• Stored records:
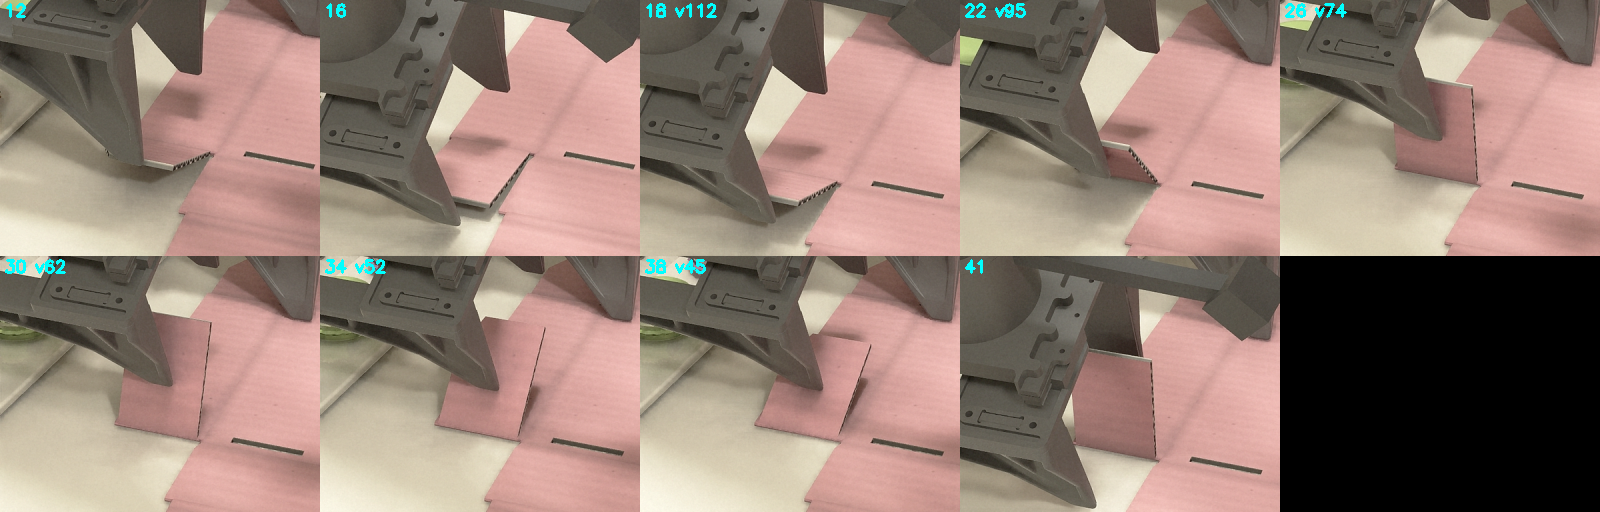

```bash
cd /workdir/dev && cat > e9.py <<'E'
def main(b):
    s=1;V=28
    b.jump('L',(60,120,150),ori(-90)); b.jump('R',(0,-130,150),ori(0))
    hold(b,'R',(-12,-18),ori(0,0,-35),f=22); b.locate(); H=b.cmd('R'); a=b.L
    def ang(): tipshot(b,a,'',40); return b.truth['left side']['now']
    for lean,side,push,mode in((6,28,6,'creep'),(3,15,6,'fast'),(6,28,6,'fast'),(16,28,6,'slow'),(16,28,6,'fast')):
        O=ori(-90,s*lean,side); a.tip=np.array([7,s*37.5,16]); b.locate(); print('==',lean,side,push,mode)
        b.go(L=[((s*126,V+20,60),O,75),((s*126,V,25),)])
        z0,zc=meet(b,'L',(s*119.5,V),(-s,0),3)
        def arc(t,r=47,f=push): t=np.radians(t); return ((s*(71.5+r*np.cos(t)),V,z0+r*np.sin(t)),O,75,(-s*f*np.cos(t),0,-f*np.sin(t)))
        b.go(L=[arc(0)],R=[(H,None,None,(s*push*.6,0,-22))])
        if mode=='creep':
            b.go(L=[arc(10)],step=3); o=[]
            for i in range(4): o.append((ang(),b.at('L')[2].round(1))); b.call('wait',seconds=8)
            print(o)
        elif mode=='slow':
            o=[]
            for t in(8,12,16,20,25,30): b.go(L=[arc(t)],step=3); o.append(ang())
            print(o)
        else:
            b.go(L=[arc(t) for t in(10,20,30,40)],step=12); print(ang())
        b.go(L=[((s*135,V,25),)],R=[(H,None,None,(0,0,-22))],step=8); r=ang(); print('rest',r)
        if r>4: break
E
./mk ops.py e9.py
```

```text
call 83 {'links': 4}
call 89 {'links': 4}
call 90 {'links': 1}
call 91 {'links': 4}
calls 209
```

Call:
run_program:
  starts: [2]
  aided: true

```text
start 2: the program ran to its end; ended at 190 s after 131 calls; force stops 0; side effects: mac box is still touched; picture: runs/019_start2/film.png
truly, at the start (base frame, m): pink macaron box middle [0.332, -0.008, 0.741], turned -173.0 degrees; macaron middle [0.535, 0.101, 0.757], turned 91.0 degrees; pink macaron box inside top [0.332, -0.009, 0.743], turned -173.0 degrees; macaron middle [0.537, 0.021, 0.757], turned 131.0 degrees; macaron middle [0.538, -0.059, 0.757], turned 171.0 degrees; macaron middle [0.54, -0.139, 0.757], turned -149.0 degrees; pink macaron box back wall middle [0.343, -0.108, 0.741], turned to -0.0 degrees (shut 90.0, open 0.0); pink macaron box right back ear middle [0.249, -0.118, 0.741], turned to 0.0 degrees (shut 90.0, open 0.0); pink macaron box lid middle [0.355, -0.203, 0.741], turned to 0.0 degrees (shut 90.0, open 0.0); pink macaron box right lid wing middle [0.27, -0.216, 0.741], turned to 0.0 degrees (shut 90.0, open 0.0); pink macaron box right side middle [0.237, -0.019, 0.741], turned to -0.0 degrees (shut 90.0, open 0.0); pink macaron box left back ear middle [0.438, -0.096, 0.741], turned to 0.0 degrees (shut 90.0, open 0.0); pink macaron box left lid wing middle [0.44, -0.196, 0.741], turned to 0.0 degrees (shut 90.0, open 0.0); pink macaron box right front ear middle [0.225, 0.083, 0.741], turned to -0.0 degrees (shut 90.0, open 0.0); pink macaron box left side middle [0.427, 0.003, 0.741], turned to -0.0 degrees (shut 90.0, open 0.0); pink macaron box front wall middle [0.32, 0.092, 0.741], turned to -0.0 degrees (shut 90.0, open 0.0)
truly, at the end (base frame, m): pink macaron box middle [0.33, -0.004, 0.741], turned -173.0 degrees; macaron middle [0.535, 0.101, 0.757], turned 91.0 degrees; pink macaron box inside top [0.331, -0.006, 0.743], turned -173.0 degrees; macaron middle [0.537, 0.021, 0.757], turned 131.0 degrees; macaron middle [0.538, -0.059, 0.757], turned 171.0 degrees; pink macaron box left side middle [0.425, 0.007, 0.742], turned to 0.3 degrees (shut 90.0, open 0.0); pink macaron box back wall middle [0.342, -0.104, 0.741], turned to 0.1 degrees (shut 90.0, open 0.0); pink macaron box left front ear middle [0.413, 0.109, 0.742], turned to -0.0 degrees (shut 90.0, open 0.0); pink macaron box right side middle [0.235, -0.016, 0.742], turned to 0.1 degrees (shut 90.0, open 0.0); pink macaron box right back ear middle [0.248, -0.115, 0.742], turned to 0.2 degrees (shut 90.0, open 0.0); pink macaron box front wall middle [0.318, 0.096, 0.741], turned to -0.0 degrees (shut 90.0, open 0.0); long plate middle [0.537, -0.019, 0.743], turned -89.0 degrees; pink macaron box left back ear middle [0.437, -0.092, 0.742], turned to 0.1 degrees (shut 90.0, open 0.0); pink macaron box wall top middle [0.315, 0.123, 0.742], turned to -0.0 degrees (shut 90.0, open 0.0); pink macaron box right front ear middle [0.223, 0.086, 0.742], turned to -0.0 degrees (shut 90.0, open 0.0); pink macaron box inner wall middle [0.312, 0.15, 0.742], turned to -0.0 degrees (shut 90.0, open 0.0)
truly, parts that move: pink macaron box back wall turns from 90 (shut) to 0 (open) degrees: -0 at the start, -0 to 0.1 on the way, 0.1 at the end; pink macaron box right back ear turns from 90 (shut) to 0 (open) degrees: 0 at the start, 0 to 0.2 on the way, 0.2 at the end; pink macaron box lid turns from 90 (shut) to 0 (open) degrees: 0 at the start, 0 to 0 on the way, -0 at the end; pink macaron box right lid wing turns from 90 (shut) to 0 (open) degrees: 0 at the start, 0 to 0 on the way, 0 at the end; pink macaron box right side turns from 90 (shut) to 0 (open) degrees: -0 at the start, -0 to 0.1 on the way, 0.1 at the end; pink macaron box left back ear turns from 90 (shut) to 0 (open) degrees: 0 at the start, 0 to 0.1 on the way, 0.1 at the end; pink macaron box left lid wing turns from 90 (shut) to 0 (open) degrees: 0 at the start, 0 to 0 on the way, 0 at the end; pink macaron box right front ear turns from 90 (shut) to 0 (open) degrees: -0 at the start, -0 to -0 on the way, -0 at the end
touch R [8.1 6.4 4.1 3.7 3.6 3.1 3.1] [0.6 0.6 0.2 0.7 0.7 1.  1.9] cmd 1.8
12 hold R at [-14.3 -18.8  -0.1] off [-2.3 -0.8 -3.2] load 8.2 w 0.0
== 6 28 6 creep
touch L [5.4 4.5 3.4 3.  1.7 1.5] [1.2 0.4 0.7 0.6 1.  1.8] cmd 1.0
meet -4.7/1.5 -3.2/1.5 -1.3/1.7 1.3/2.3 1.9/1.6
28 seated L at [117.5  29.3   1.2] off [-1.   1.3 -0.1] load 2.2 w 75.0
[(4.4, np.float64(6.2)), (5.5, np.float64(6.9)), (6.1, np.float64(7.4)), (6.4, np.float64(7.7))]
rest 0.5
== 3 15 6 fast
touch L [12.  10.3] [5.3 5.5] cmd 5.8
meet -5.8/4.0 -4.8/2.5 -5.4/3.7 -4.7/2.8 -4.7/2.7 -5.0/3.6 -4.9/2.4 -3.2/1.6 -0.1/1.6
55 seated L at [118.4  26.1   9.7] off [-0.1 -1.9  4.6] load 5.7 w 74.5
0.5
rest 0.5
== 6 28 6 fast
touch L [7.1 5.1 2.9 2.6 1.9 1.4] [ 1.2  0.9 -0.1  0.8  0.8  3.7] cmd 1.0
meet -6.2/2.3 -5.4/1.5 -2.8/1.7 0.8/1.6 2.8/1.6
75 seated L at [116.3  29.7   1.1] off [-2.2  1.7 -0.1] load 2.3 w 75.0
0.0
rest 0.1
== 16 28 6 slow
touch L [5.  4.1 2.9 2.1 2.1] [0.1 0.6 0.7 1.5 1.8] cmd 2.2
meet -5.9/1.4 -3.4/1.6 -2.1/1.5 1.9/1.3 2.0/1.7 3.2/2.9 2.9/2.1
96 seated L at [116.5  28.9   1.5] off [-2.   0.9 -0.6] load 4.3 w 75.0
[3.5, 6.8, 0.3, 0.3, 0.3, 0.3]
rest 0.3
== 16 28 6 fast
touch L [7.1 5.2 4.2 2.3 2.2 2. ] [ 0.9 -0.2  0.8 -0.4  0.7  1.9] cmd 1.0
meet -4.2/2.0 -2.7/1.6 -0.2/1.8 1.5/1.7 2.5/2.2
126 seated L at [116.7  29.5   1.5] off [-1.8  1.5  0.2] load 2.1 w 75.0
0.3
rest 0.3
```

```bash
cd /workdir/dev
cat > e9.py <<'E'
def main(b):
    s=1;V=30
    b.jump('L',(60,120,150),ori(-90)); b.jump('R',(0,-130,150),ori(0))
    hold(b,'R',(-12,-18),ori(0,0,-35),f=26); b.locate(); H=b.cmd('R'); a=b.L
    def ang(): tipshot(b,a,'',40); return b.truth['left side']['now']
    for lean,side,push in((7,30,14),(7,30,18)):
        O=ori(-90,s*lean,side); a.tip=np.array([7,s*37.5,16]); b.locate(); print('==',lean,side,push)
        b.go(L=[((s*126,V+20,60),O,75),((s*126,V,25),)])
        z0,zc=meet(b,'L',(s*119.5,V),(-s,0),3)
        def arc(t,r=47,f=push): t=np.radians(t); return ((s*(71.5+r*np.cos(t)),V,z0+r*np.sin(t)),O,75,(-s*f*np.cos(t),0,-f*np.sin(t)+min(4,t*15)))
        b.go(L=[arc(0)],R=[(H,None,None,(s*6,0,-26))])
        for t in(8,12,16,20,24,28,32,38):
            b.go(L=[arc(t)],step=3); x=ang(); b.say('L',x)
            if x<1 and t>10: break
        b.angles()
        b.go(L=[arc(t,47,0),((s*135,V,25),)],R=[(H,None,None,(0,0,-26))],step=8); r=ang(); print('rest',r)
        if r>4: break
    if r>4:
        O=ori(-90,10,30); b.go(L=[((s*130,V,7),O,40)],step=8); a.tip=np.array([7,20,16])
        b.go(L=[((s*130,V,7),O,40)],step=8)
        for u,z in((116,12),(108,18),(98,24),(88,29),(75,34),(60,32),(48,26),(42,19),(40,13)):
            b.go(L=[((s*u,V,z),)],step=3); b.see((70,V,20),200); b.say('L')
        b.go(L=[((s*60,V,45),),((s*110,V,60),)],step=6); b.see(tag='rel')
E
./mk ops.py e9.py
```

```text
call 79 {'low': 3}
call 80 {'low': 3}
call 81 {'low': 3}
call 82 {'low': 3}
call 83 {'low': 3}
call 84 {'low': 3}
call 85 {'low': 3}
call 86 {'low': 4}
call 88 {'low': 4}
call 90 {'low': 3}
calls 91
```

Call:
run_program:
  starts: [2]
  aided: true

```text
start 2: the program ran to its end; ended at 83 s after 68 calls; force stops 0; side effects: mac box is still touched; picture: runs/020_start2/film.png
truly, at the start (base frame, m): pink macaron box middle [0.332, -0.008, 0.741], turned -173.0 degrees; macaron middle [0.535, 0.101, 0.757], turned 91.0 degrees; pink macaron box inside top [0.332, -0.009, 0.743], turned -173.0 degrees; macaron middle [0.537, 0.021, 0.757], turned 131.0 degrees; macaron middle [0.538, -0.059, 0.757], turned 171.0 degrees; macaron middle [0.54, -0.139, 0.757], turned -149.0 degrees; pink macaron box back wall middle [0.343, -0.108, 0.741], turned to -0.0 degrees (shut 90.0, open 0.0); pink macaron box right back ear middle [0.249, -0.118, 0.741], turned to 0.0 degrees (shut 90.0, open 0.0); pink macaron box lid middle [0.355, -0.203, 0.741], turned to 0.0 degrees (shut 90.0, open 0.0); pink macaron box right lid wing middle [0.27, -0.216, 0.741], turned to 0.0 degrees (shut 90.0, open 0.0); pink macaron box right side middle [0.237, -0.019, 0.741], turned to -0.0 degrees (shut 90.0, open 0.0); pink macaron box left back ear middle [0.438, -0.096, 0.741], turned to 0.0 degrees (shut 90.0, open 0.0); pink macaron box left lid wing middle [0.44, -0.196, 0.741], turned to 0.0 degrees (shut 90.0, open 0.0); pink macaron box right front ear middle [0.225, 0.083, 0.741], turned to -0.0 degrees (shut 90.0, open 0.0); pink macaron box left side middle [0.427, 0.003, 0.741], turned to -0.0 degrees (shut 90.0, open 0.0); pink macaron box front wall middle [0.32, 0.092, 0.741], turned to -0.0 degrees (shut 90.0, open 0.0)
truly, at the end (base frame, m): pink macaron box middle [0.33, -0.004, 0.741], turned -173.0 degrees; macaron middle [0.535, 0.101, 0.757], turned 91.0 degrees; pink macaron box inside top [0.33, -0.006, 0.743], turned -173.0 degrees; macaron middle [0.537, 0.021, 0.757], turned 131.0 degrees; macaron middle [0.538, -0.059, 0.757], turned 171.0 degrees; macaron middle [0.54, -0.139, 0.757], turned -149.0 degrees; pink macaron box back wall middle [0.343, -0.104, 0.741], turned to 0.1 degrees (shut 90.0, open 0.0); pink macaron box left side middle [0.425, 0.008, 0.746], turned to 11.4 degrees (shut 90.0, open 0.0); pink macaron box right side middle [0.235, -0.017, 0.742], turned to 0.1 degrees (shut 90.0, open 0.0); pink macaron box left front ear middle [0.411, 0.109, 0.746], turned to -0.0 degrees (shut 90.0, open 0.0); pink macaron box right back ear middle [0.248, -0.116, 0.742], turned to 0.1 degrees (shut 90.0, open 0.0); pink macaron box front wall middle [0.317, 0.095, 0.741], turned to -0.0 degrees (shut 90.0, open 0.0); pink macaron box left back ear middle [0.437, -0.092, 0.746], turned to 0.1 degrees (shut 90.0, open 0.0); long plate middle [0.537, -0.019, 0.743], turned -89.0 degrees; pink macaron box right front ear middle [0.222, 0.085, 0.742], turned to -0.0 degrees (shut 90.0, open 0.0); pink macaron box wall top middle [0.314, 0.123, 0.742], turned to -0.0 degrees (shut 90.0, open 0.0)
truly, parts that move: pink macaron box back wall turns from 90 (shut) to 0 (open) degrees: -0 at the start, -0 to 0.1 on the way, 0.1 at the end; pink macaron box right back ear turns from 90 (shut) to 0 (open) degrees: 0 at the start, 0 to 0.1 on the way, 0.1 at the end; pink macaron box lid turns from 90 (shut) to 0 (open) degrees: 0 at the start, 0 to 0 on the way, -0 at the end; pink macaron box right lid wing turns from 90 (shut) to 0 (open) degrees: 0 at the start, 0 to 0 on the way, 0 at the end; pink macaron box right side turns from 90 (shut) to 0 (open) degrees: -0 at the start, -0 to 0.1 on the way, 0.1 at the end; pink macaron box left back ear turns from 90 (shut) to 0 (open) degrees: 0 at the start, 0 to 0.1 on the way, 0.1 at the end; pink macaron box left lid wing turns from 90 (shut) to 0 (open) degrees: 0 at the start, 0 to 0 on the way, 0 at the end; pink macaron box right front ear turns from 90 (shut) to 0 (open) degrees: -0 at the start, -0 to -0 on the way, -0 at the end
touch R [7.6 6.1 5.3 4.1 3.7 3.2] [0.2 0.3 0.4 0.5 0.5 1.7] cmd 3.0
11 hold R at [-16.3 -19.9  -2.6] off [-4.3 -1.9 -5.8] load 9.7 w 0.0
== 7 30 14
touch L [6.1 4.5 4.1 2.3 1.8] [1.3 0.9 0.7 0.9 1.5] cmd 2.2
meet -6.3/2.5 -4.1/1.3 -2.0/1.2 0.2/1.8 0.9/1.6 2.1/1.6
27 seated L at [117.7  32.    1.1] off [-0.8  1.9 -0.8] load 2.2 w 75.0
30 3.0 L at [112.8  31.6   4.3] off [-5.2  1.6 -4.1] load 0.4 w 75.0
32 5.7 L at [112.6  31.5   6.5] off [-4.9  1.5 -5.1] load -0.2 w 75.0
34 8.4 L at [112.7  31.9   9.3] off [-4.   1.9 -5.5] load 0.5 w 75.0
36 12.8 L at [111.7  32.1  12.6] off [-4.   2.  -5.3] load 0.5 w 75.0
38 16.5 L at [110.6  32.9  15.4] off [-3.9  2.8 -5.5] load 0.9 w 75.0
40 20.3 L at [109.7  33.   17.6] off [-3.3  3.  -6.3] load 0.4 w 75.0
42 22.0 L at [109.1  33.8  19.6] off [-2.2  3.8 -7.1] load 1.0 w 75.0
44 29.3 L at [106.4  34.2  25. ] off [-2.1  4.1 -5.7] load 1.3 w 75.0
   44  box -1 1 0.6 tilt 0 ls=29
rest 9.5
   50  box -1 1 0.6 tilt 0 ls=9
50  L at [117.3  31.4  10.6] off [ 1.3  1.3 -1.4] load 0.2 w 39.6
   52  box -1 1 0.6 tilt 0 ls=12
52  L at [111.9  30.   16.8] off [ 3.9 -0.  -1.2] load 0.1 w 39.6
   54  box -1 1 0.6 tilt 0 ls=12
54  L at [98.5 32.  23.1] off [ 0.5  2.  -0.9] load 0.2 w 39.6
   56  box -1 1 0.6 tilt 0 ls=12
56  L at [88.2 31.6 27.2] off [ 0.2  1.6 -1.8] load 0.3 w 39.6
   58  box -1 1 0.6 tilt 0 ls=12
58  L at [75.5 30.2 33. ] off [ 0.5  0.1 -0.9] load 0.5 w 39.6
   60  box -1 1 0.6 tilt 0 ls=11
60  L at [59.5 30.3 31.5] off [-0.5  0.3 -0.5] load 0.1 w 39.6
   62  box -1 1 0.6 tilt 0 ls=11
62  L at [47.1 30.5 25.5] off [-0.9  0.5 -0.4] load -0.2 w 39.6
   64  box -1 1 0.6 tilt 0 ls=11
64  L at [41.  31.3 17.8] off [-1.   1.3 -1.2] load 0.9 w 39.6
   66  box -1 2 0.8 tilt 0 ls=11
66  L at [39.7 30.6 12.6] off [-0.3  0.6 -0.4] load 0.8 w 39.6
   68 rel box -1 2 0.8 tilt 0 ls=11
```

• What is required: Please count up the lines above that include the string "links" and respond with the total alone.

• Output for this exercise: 4